The cold open of TADFF’s closing night feature isn’t perfect. The shots feel cheap, the blood is too red, and the edit takes a bit too long to show us the victim’s scream. But what shouts “clunky, cheap, and bloody,” ends up quickly morphing into, “jaw shattering, inexpensive, and bloody.” Here for Blood is a thick hero’s slow walk to victory that passes through horror sub-genres like a jaunt through a neighborhood haunted house.
Tom O’Bannon (Shawn Roberts) is down on his luck, earning a measly twenty bucks for a night of wrestling. So is his girlfriend, Phoebe (Joelle Farrow), but she has a chance if she can balance studying for exams with her three jobs. To help her out, Tom agrees to take on her babysitting job for the night, keeping an eye on plucky young Grace (Maya Misaljevic) in her mother and stepfather’s lustrous home. Though initially reluctant, and with everyone expecting the beefcake macho man wouldn’t be good with kids, Tom is a natural at checking up on the kid and making her bedtime tea. Tom’s skills as a colossus with a hard punch come in handy when the house is descended upon by a group of masked killers looking to scoop up Grace. These killers look like your average scary movie psychos in decorated masks, but there’s more to their plot to kidnap Tom’s young charge. Lucky for Grace, this big guy doesn’t go down so easily.
This genre mashup disaster ends up tasting like one of those “garbage pail'' cookies. Adding zombies, cults, and slasher killers into this home invasion movie should be too much, but it eats like peanuts, chocolate, and pretzels baked into one delicious bite. The DIY nature of the low-budget flick, paired with the contrived plot and dialogue somehow render it charming in a “whatever it takes to get a wrestling match into a slasher movie,” kind of way.
While I can’t decipher director Daniel Turres’s connection to wrestling aside from some pop art drawings of wrestlers on his Instagram, this movie certainly has it in its blood. It leans heavily on Mr. Nanny, a flick that dropped Hulk Hogan into the role of a bodyguard slash babysitter who protects some kids from intruders. One of the prominently shown killers, Loverboy, is played by Channing Decker, a Toronto wrestler seen on Dark Side of the Ring. Roberts, not a wrestler himself, (per the film’s Instagram page) trained with Canadian wrestler, Tyson Dux, and it shows in the finale’s fight scene where we’re graced with a move or two. That said, it’s disappointing that with so much wrestling prowess stomping all over this movie, there’s a limited number of scenes featuring the fighting style.
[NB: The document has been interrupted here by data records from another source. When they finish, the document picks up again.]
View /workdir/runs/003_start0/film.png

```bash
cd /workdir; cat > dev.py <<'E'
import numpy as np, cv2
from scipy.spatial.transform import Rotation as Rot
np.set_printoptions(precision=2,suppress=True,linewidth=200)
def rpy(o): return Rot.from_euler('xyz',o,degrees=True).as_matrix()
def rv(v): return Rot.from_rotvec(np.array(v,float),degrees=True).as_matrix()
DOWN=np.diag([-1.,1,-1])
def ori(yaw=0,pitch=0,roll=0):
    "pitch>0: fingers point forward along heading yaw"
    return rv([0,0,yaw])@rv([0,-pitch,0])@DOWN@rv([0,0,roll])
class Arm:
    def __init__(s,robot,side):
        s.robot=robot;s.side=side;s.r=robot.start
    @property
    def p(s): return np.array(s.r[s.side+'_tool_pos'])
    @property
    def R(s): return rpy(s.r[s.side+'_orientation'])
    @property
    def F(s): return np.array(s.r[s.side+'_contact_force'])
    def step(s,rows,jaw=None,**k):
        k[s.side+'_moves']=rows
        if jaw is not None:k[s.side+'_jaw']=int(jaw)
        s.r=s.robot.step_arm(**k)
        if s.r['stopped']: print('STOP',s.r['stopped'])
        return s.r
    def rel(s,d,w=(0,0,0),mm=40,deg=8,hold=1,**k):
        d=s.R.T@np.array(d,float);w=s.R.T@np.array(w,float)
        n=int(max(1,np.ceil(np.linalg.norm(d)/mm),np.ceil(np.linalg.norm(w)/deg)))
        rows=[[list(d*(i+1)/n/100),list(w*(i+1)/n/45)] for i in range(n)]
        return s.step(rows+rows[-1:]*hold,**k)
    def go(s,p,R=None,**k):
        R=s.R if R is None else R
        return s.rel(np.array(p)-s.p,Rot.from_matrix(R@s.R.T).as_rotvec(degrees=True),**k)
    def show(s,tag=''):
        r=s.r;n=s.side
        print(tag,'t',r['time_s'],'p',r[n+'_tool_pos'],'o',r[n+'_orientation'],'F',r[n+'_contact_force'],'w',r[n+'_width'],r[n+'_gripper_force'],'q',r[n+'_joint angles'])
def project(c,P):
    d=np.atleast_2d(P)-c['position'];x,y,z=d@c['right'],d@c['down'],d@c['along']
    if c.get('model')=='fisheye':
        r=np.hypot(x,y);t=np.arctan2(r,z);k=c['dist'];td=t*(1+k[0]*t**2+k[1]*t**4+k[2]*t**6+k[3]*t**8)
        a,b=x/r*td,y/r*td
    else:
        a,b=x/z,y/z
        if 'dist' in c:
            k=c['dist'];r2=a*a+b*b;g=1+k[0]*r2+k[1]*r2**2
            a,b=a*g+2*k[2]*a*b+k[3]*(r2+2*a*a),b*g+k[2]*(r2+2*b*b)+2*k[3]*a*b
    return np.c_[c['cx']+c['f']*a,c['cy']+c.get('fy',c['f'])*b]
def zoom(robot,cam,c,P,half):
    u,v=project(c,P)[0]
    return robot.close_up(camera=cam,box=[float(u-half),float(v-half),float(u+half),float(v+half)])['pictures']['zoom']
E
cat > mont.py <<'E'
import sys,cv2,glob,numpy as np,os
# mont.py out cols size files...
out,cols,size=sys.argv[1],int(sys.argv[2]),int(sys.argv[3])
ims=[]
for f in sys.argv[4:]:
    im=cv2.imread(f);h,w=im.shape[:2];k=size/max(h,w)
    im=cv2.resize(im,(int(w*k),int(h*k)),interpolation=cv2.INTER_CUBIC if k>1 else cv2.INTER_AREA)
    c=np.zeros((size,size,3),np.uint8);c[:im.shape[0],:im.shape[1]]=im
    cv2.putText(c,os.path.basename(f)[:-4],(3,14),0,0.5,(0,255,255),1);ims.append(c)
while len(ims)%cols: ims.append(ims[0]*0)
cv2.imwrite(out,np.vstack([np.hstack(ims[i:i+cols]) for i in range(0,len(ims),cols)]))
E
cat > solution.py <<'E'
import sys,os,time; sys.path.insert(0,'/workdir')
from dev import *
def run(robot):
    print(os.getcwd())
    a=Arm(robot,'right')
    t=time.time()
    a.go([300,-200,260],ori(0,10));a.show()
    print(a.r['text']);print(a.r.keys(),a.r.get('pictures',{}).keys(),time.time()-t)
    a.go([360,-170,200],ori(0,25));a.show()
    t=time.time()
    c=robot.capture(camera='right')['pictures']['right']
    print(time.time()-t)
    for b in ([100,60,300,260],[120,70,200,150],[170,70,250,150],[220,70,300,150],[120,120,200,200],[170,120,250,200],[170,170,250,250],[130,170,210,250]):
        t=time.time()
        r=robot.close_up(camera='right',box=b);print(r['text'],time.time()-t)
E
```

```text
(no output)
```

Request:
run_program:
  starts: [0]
As soon as Loverboy rocks up looking like an 80s wrestling icon in a horror mask, you’ll be begging for the camera to pull back so you can watch some suplexes and chair drops. But that’s not the action the movie trades in, instead opting for some over-the-top camp gore intentionally evocative of The Evil Dead. The gross out sticky scenes and gushing wounds in a guerilla horror comedy would make Sam Raimi nod, and any suspicion of influences is confirmed when an undead head is yelling at the blood-soaked hero while he searches for tools in a shed.
Here for Blood is an immensely stupid and fun as hell genre bender by way of The Evil Dead, The Purge, and They Live. While it doesn’t interrogate toxic masculinity, it does examine machismo and fragility before leaning into the “dudes rock” of it all, letting fists be the secret weapon to saving the world. It bears the aesthetic of a made-for-tv romantic mystery, but when you can see through the fog, you’ll be gazing at the fruit of a movie lover’s labor. Maybe you won’t be submitting this silly horror-comedy for awards contention, but when you’re done, you might have to fight the urge to stand up on a folding chair, wave a Canadian flag and yell, “hell yeah, brother!”